Benthos --often are lots of anoxic sediments
(1) get tolerant organisms and organisms that aerate their burrows
(2) oyster beds
(3) seagrasses in lower areas
(4) macroalgae
(5) benthic algae -- diatoms; filamentous cyanobacteria
2. brackish water/estuarine
species -- adapted to life in intermediate salinities; not in
freshwater or seawater (5-18 psu)
3. some species are
transitional – passing in and out of the estuary during some of its
lifecycle;
a.
migratory fish
b.
some shrimps
c.
breeding and feeding grounds for many birds, fishes
IV. Human impacts on estuaries
A. Have historically been treated as wastelands that
should be reclaimed for human use --
housing developments, marinas, seaports, industrial parks, cities,
garbage dumps…
1. Dikes and drainages; fill
2. 1/3 of all estuaries in
the US are completely gone
3. dredging of navigation
channels
B. Rivers input modifications
1. damming and diversion
often reduces freshwater flow from rivers and affects salinity of
estuaries
2. carry pollutants -
3. carry extra nutrients
leading to eutrophication (more later in course!)

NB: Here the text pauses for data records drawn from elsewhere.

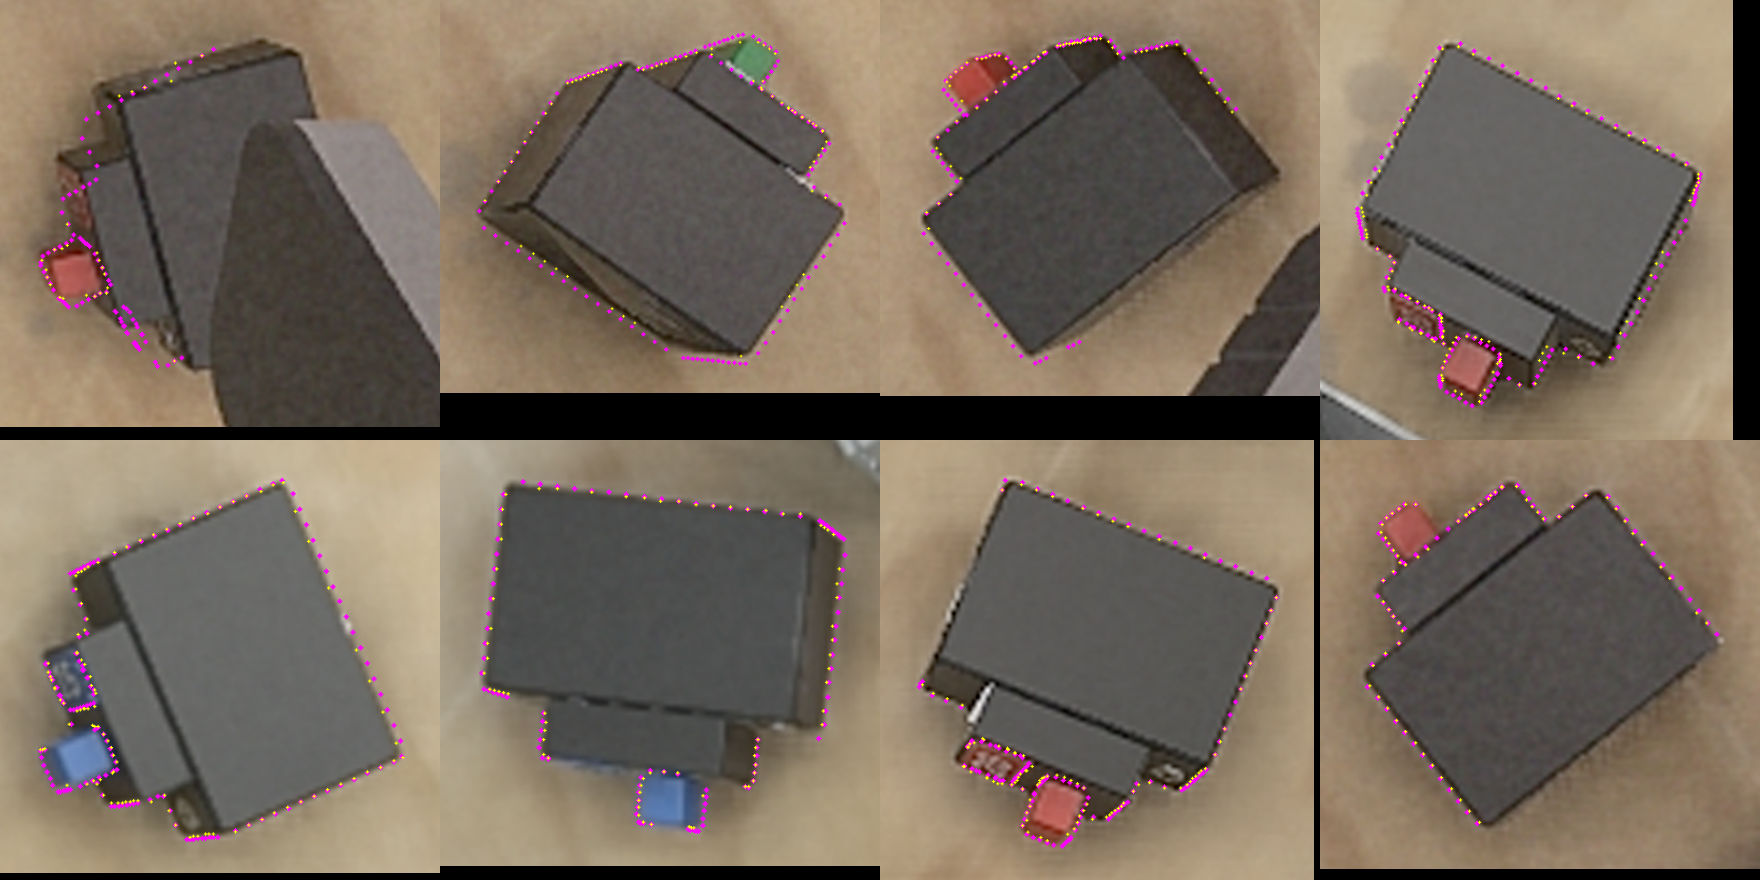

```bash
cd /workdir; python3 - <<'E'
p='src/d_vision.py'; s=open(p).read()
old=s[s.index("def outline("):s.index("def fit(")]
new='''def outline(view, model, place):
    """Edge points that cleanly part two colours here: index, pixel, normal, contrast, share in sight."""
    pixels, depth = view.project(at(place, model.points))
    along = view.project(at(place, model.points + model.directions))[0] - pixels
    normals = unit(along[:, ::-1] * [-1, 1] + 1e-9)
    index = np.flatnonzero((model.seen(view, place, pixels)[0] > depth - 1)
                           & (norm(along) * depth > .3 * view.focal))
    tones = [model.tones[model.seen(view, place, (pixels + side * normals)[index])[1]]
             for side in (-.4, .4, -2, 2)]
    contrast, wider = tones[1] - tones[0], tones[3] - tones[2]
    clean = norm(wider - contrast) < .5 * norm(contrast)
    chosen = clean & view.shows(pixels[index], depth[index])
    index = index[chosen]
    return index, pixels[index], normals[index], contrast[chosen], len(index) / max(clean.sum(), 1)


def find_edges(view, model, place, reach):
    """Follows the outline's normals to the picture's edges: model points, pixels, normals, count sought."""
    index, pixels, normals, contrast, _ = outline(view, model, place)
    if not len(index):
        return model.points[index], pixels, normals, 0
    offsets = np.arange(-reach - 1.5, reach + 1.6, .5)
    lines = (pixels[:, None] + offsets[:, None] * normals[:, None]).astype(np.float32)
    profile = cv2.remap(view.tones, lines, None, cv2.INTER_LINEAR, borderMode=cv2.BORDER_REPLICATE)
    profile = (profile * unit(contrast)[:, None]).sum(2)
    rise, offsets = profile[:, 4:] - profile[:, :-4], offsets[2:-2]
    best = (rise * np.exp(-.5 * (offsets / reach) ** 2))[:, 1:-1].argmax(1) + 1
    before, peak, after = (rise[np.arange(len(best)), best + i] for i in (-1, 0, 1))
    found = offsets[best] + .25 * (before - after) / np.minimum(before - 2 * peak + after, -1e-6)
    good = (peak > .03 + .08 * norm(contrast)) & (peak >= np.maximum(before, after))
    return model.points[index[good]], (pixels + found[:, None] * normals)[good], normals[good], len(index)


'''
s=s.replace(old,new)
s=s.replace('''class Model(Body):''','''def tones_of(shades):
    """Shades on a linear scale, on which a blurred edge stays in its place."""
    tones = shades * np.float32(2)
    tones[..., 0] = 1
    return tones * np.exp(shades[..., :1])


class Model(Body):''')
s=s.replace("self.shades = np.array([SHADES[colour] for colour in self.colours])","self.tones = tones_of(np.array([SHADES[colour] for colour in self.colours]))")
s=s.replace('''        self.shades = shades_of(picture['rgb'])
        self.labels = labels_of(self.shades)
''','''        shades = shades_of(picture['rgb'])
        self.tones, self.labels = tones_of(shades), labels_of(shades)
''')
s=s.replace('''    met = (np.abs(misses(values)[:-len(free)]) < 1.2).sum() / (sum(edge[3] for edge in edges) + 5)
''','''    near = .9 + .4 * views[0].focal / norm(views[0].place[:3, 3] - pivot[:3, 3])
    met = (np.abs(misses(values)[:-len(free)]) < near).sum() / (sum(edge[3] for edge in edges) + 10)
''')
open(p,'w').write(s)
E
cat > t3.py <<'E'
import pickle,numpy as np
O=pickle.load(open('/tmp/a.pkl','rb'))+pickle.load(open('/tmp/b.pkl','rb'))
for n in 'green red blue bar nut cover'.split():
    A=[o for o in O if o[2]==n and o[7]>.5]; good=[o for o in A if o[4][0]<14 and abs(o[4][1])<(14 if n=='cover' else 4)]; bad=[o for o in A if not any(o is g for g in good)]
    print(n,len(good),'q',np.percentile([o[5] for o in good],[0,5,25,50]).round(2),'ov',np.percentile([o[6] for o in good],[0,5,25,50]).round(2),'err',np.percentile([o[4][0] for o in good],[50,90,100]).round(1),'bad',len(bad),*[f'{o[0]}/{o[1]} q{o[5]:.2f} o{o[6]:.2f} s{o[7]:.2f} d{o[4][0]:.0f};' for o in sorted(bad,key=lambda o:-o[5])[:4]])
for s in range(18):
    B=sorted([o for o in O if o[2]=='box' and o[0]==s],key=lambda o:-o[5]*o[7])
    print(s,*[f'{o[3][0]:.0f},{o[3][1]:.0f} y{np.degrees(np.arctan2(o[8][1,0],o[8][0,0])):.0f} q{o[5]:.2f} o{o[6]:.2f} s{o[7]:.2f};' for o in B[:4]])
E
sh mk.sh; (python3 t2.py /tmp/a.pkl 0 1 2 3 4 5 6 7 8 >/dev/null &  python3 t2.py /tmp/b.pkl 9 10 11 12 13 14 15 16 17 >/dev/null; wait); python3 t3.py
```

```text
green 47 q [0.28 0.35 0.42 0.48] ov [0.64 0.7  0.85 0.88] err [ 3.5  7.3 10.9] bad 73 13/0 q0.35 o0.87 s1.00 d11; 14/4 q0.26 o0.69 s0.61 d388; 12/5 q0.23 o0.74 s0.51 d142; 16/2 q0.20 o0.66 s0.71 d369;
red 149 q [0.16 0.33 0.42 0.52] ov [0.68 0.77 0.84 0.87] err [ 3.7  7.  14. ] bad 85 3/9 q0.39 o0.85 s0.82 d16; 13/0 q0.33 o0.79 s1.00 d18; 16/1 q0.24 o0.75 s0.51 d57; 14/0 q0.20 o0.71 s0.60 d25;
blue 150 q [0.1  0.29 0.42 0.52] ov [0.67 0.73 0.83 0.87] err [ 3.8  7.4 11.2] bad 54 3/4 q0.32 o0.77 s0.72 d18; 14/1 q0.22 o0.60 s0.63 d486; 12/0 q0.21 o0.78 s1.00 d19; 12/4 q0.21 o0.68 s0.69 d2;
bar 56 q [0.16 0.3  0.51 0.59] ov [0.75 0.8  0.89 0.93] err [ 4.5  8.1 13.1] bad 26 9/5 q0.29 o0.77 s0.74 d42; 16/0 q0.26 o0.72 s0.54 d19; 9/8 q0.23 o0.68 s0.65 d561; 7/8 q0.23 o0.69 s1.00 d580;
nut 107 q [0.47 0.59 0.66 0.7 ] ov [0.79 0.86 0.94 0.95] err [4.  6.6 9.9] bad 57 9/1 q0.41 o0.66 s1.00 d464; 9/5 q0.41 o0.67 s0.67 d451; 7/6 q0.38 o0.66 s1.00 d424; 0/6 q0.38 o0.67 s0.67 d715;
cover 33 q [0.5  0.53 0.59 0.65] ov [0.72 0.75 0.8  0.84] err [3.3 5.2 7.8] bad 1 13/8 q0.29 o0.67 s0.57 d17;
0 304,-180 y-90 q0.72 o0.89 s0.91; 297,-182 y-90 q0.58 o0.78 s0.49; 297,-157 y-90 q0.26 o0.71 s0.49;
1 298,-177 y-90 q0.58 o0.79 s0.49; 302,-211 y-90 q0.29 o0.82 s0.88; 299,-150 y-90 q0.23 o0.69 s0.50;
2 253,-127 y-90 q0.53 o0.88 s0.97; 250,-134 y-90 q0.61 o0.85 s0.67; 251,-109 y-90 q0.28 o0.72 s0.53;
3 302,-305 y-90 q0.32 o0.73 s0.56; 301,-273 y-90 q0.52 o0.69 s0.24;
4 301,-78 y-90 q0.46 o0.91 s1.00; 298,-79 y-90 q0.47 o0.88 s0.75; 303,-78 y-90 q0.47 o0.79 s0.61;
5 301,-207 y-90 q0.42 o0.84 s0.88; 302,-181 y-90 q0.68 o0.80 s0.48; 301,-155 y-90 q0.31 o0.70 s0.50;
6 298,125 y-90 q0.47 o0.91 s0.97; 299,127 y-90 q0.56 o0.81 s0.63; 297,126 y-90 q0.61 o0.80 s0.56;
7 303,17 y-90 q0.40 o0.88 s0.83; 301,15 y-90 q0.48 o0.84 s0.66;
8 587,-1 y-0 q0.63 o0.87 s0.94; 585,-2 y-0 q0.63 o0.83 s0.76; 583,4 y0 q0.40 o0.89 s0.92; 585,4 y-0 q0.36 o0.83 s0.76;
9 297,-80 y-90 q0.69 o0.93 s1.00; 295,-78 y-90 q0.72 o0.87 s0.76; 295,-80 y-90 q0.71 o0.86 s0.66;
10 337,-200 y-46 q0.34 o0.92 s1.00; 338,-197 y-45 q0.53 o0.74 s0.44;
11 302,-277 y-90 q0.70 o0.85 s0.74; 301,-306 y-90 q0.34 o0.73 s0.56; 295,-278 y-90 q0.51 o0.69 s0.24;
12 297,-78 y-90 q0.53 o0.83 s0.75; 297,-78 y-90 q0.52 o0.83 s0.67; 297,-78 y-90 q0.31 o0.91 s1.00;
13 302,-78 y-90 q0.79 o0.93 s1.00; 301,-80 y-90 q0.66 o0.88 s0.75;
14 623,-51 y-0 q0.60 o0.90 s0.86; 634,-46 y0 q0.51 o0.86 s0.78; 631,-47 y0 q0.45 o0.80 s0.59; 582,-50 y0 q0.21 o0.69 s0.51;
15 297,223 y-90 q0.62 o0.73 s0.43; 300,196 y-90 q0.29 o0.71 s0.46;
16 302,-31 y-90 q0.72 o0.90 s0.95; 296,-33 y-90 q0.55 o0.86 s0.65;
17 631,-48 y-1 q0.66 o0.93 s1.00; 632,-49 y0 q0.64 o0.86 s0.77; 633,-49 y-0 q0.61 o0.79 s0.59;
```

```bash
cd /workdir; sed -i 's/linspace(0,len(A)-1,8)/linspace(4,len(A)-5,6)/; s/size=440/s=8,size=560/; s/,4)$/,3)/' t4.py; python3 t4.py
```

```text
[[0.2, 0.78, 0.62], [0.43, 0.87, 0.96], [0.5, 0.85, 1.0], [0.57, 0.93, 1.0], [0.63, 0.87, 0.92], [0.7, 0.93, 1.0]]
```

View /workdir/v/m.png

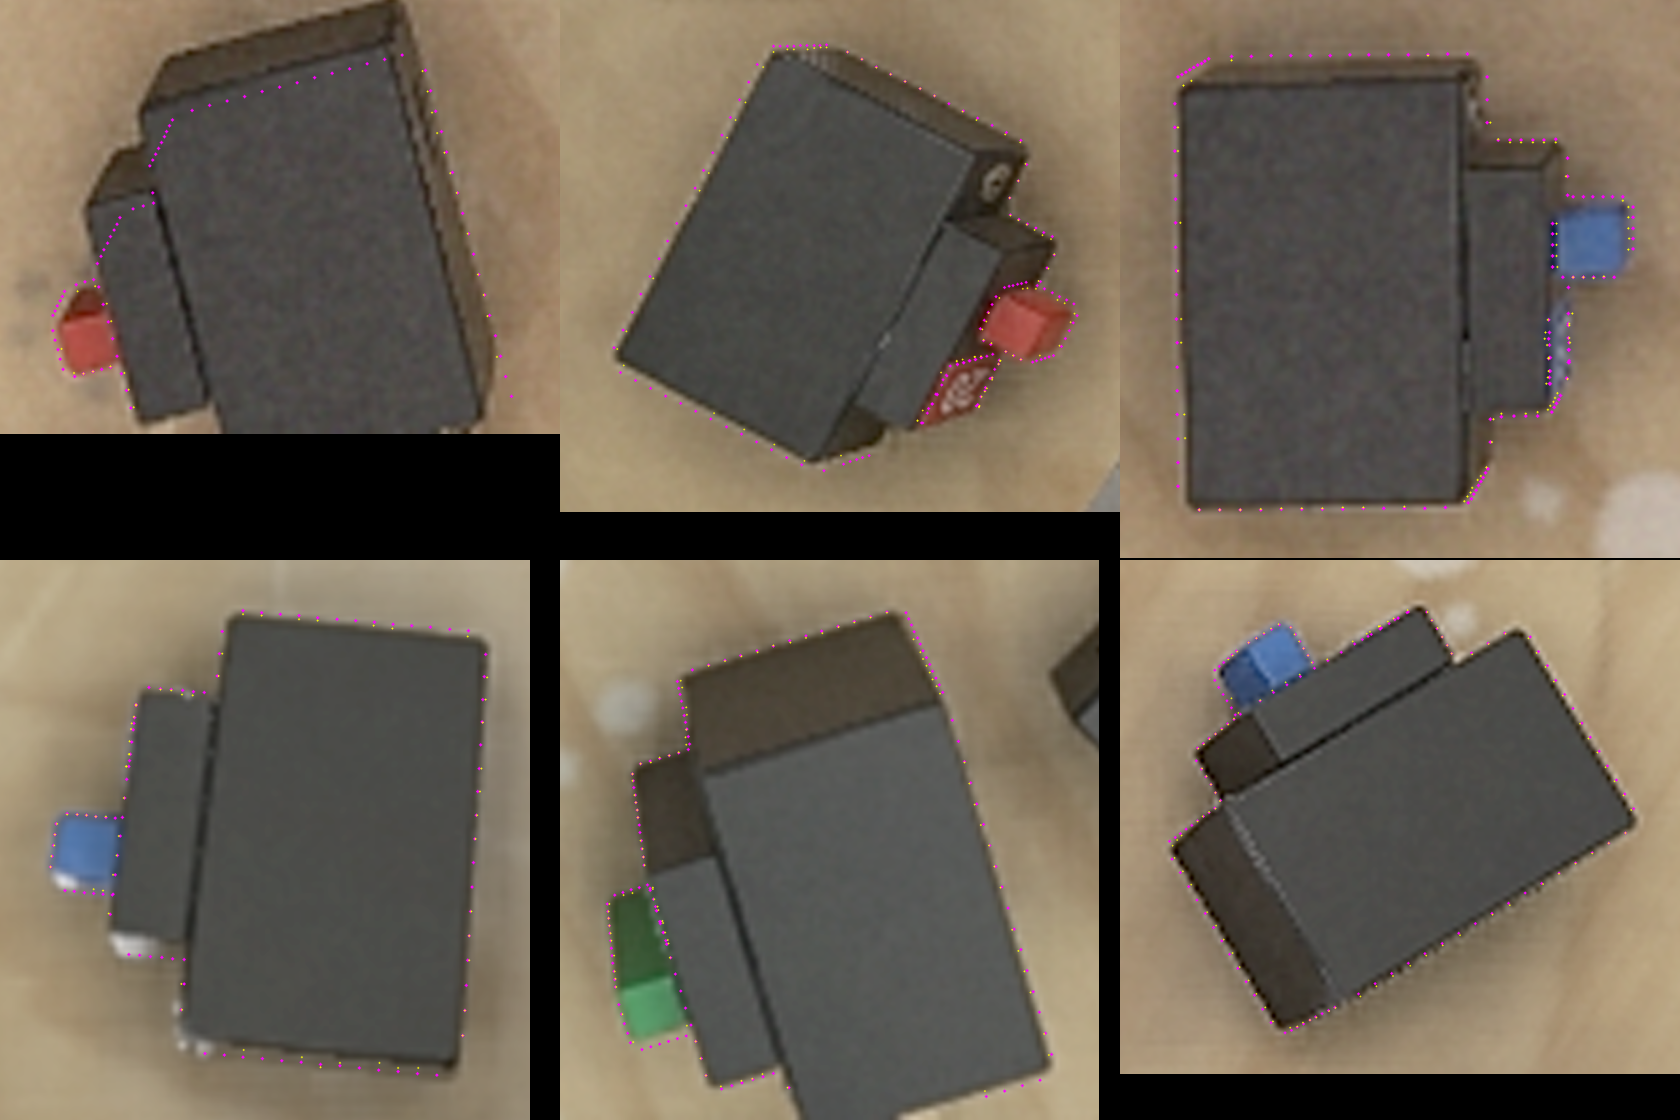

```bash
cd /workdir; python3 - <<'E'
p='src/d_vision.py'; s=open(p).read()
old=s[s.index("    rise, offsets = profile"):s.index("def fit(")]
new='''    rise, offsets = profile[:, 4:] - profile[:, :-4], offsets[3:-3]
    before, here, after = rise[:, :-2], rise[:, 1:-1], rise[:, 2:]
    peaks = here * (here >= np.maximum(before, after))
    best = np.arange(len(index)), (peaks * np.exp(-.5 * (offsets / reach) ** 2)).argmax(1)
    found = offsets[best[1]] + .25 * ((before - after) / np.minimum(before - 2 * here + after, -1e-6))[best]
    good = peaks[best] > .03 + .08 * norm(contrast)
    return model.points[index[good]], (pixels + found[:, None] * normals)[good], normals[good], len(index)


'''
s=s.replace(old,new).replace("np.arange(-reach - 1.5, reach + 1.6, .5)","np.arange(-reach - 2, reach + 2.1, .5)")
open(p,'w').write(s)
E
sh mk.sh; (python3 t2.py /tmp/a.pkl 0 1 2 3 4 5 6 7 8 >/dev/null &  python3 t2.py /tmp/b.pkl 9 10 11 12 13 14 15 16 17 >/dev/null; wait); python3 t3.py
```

C. Exotic species – ports and ballast water (more
later in course!)
D. Overharvesting (fish, shellfish)
E. Aquaculture
Salt Lakes
I. Distribution
A. half of the water volume in the world's lakes is
fresh and half is saline
B. global distribution
1. generally restricted to
semiarid and arid regions
2. some in other regions if
near underground salt sources or a salt mine
C. Interesting facts: saline lakes include
1. the largest (Caspian)
2. highest (Nan Tso, Tibetan
Plateau 4,718 m.a.s.l.)
3. and lowest (Dead Sea, 400
m.b.s.l.) lakes of the world
D. less studied
II. Characteristics
A. salinity
1. Definition of saline
lakes -- salinity greater than or equal to 3,000 mg/L = 3 ppt
a.
often a breakpoint for biota
b. a
point at which certain chemical equilibria change
c.
subsaline lakes >0.5 ppt (500 mg/L) but <3
d.
freshwater <0.5 ppt
2. Subcategories of saline
lakes
a. hyposaline –
3-20
ppt
b. mesosaline –
20-50 ppt (oceans are ~33 ppt)
c. hypersaline -
> 50 ppt
3. records
B. Freezing point depression
C. Sometimes high pH
D. Variety of chemical composition
E. Extremely high nutrient levels
F. High, potentially toxic levels of trace metals
G. Low oxygen
III. Unique fauna and flora
A. Almost all species in saline lakes are derived
from freshwater, not marine species
B. Decreasing numbers of species phytoplankton,
zooplankton and benthos as salinity increases
C. Species are often cosmopolitan
D. The few species present are often in high
densities and very productive
E. Some specific organisms and food webs
1. some tilapias (fish) can
live in moderately saline lakes and wetlands
2. brine shrimp, Artemia
- occurs world wide in fishless saline lakes and tolerates high
salinities (>300 ppt).
3. Lake Nakuru (Kenya) -
flamingo population
4. Lake Werowrap, Australia
– even simpler food web
IV. Human impacts on salt lakes
A. Mining of minerals – salt, uranium, lithium,
borax, potassium, nitrates, sodium carbonates
B. Harvesting of phytoplankton -- Spirulina
C. Harvesting of animals – brine shrimp; sometimes
spread to other lakes
D. Global warming
E. Case studies -- under threat from diversion of
water from rivers for irrigation of crops in the semiarid zone (like
Aral Sea)
1. Great Salt Lake
2. Dead Sea
3. Mono Lake, CA – tufa;
brine shrimp and brine fly; waterfowl;
ecosystem, lake level and water management model interact with politics
of water management in the Western U.S.